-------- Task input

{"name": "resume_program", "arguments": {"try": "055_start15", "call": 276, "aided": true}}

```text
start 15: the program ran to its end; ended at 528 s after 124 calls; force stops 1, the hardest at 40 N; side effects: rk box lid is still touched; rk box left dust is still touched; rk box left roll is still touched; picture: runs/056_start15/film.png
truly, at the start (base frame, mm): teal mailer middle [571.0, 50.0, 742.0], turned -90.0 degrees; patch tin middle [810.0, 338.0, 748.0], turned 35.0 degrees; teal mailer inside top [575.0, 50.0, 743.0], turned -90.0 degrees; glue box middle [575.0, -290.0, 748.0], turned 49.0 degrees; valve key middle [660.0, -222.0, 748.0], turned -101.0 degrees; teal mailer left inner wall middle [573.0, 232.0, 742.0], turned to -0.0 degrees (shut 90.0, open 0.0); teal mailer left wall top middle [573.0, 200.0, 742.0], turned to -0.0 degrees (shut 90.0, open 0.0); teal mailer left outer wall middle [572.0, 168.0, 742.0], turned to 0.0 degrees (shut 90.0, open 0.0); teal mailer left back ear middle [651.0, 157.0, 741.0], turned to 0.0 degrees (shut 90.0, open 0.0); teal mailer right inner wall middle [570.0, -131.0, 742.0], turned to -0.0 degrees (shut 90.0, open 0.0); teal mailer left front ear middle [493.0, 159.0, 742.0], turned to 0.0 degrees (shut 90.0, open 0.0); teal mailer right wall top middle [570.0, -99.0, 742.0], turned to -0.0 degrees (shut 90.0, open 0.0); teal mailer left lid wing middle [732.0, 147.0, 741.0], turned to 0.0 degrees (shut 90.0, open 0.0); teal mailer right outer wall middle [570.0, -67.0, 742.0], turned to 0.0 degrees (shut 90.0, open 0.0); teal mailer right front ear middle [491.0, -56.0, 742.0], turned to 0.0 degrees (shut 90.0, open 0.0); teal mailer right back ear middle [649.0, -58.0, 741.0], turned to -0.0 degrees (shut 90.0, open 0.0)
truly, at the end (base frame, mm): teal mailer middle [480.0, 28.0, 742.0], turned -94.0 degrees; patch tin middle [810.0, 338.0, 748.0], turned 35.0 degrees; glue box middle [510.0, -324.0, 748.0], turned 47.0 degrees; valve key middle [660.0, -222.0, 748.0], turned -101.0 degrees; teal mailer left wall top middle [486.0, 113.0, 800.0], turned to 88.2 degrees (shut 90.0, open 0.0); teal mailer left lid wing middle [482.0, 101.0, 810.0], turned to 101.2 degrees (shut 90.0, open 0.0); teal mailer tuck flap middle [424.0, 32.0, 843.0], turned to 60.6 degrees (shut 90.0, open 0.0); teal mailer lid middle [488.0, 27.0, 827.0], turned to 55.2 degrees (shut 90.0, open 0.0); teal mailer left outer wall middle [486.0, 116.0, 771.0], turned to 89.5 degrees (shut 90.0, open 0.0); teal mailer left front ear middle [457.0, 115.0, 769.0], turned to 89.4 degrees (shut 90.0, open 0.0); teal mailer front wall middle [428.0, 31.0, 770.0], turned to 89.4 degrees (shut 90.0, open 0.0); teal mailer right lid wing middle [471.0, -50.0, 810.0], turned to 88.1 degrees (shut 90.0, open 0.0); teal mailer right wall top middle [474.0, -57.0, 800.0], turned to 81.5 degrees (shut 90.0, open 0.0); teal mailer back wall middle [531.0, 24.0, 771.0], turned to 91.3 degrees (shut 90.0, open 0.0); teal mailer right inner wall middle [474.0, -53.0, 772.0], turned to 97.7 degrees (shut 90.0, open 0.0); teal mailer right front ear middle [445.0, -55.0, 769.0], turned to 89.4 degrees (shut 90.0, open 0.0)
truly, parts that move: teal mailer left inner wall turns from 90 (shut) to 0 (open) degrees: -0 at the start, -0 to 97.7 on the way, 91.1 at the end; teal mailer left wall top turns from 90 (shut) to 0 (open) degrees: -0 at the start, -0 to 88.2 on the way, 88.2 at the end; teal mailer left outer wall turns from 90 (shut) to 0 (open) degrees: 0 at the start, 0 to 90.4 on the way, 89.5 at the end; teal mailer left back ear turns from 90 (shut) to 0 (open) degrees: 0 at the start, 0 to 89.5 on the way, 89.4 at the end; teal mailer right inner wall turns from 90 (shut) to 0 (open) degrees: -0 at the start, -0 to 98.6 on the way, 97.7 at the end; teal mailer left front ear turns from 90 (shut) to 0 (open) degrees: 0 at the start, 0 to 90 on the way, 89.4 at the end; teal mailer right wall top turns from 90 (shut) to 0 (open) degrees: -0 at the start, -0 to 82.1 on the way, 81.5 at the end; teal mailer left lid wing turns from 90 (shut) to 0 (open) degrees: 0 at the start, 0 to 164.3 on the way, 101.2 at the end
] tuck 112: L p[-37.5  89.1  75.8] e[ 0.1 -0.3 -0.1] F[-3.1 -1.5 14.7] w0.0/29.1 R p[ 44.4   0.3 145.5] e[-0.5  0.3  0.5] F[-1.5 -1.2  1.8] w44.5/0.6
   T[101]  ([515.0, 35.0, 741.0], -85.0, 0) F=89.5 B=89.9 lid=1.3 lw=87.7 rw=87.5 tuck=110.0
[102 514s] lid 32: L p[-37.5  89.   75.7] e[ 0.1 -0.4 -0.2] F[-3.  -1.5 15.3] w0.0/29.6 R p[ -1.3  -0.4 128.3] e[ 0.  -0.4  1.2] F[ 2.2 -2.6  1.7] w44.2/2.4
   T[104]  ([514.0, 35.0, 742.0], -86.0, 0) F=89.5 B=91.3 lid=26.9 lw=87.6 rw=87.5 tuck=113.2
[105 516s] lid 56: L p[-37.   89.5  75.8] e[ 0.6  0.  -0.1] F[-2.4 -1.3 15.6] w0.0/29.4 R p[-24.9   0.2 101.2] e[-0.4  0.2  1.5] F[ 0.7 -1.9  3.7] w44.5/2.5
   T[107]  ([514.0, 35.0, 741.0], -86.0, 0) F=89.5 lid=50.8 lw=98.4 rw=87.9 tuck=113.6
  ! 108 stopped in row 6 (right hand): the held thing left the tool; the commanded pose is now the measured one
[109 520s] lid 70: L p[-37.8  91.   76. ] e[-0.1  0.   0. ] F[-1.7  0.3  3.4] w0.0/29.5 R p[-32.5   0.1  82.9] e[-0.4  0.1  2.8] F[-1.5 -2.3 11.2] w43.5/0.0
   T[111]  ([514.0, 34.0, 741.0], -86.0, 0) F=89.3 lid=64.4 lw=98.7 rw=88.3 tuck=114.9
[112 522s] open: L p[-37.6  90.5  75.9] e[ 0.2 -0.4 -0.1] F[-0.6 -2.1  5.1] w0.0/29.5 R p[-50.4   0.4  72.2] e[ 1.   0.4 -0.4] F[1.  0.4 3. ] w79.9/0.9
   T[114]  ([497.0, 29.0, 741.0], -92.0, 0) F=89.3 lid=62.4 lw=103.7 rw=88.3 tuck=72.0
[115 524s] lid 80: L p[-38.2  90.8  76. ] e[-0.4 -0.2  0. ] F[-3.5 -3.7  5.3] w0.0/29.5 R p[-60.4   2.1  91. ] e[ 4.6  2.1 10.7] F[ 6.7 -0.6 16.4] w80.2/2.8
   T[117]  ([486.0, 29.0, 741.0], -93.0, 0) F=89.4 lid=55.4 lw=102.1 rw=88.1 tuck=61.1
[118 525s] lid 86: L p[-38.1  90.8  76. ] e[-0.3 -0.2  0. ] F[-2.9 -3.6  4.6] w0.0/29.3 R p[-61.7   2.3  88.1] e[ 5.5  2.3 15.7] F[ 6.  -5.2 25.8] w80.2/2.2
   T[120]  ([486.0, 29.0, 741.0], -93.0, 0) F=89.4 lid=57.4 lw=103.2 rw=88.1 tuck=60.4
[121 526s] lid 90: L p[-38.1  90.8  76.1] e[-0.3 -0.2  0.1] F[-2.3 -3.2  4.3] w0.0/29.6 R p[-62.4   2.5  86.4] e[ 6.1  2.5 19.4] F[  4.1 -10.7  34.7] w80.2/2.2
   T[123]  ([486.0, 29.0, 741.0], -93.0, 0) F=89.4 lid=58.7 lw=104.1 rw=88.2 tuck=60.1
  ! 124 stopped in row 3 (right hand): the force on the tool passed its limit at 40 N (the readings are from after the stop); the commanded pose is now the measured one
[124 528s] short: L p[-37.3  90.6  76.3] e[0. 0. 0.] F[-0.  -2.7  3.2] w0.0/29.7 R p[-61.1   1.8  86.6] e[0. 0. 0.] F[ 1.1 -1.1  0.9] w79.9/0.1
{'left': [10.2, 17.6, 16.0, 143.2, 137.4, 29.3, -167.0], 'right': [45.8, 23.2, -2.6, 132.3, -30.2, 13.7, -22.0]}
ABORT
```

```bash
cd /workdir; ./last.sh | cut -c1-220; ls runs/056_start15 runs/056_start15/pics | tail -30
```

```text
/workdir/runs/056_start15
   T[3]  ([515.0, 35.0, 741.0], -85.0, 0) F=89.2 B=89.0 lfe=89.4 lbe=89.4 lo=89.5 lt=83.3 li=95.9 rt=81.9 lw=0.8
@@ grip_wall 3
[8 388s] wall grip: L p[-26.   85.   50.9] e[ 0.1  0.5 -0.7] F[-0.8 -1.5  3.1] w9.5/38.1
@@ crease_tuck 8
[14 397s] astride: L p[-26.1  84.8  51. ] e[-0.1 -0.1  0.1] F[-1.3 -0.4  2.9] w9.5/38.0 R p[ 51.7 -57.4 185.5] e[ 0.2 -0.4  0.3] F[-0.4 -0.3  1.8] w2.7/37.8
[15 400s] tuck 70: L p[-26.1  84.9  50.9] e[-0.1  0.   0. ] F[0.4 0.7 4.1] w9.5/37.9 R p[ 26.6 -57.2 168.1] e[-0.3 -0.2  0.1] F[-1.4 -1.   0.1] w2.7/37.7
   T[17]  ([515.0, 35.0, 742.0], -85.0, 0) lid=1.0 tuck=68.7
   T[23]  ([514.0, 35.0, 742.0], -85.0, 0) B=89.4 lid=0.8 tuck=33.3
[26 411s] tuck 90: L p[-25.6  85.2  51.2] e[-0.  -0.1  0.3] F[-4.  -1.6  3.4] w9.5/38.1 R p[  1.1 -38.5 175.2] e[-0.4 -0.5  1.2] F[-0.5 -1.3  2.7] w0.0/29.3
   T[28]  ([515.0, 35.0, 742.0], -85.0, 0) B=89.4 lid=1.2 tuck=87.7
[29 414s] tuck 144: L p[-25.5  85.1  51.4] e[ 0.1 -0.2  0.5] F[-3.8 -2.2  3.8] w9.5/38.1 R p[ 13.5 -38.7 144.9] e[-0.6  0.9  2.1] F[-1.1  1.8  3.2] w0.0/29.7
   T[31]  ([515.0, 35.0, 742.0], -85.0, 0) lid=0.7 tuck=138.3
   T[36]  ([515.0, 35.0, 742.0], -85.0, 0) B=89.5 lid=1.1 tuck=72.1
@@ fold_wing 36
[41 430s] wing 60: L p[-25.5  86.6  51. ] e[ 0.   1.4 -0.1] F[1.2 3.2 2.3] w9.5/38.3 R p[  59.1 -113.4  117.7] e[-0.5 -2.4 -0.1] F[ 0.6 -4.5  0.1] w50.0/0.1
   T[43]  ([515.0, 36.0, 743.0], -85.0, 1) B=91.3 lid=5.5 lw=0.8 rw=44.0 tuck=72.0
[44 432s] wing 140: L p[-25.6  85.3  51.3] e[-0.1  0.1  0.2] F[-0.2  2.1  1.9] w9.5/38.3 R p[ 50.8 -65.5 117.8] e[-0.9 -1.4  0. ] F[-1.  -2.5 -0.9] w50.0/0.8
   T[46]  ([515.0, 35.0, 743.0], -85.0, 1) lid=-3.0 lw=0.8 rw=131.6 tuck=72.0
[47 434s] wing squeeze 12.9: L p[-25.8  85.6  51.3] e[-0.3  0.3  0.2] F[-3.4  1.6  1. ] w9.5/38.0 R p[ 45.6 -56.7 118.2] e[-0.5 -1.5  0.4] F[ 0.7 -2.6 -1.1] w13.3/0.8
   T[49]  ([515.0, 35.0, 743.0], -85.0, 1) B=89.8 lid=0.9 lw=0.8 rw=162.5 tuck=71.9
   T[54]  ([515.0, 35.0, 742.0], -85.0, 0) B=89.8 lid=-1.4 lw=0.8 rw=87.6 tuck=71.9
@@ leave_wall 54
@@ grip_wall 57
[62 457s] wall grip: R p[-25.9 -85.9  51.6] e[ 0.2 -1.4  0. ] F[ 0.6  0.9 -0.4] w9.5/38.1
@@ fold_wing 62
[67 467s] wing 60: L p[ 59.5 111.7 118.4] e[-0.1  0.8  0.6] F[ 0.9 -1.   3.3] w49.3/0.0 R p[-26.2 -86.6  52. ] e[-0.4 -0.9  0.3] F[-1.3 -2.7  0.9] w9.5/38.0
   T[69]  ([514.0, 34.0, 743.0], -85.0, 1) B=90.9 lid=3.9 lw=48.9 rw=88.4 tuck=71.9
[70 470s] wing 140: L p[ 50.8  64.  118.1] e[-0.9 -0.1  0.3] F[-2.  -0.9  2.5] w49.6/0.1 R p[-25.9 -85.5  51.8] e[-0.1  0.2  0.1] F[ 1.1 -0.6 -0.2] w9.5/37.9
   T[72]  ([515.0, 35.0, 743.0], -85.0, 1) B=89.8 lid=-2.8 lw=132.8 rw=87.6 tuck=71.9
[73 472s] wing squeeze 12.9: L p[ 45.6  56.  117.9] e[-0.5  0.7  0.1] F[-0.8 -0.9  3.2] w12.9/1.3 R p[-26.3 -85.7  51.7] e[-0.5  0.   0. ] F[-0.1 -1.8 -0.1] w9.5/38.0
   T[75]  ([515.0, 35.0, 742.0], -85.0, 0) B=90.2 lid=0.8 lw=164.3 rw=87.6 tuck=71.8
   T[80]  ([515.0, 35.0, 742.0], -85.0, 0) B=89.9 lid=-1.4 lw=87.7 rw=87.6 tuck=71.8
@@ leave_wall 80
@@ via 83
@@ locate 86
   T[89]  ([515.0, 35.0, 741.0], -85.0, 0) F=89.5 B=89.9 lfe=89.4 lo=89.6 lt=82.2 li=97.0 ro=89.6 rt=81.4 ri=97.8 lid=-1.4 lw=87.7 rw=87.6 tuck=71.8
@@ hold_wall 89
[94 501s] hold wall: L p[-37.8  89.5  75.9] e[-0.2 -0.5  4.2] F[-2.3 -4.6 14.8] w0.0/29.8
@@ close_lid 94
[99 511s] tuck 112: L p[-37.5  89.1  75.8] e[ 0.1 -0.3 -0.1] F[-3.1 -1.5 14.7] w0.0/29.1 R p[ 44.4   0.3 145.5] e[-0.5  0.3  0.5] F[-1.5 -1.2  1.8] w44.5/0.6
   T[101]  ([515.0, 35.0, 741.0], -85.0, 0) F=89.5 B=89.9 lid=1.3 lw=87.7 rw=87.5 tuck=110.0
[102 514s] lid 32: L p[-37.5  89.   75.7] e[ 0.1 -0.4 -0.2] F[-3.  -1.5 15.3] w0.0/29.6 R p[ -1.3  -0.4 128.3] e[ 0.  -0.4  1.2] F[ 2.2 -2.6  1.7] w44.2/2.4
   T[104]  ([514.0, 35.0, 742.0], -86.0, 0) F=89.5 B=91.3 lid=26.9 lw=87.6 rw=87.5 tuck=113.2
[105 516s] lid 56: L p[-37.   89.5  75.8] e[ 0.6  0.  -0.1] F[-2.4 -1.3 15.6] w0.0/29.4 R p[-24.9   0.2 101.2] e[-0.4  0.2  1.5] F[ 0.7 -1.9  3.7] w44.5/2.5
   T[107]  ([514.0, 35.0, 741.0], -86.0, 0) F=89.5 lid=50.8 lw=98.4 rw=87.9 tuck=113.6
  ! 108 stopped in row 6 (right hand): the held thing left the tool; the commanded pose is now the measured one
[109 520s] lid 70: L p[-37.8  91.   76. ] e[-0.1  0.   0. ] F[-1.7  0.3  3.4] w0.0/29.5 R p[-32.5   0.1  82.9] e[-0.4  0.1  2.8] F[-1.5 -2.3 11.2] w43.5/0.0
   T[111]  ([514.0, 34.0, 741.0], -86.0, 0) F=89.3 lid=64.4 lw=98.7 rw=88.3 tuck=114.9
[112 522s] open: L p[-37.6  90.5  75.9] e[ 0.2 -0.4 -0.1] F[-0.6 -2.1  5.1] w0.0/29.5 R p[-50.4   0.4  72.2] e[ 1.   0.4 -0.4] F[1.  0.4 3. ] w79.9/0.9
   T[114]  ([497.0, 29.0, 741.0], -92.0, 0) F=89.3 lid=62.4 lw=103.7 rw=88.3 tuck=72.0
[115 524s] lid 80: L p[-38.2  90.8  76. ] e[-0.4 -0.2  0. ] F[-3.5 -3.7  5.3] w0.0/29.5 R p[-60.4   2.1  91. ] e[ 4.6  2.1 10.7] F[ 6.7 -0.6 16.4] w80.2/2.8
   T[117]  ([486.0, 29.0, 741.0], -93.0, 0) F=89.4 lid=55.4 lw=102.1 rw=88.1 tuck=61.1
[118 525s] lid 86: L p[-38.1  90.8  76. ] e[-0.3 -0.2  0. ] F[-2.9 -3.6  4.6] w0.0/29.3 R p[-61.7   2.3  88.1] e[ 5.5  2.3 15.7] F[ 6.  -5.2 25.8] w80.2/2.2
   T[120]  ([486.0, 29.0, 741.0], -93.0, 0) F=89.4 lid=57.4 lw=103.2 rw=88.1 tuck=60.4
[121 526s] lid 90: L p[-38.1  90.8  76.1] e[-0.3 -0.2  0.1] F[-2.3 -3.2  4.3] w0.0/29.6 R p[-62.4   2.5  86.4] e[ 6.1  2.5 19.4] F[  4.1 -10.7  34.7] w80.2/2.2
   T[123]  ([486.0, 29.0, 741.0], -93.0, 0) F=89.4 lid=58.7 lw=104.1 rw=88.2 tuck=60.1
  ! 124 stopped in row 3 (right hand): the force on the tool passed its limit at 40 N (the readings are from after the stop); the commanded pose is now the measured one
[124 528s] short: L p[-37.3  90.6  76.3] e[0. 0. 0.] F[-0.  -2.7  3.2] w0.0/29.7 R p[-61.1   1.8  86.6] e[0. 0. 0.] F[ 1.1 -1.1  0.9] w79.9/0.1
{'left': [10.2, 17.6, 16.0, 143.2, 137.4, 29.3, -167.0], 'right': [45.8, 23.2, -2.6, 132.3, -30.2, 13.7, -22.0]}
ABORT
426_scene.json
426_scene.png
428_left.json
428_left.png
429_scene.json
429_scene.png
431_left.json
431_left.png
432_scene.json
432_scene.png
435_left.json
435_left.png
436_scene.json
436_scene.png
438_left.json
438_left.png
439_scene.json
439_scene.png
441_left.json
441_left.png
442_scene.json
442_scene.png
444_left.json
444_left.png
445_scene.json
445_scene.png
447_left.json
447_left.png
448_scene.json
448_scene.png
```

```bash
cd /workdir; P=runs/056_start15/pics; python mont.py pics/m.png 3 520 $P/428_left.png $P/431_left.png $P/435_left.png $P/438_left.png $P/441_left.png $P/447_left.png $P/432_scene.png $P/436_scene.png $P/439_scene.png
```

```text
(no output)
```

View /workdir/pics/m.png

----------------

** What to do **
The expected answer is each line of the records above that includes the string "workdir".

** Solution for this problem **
cd /workdir; ./last.sh | cut -c1-220; ls runs/056_start15 runs/056_start15/pics | tail -30
/workdir/runs/056_start15
cd /workdir; P=runs/056_start15/pics; python mont.py pics/m.png 3 520 $P/428_left.png $P/431_left.png $P/435_left.png $P/438_left.png $P/441_left.png $P/447_left.png $P/432_scene.png $P/436_scene.png $P/439_scene.png
View /workdir/pics/m.png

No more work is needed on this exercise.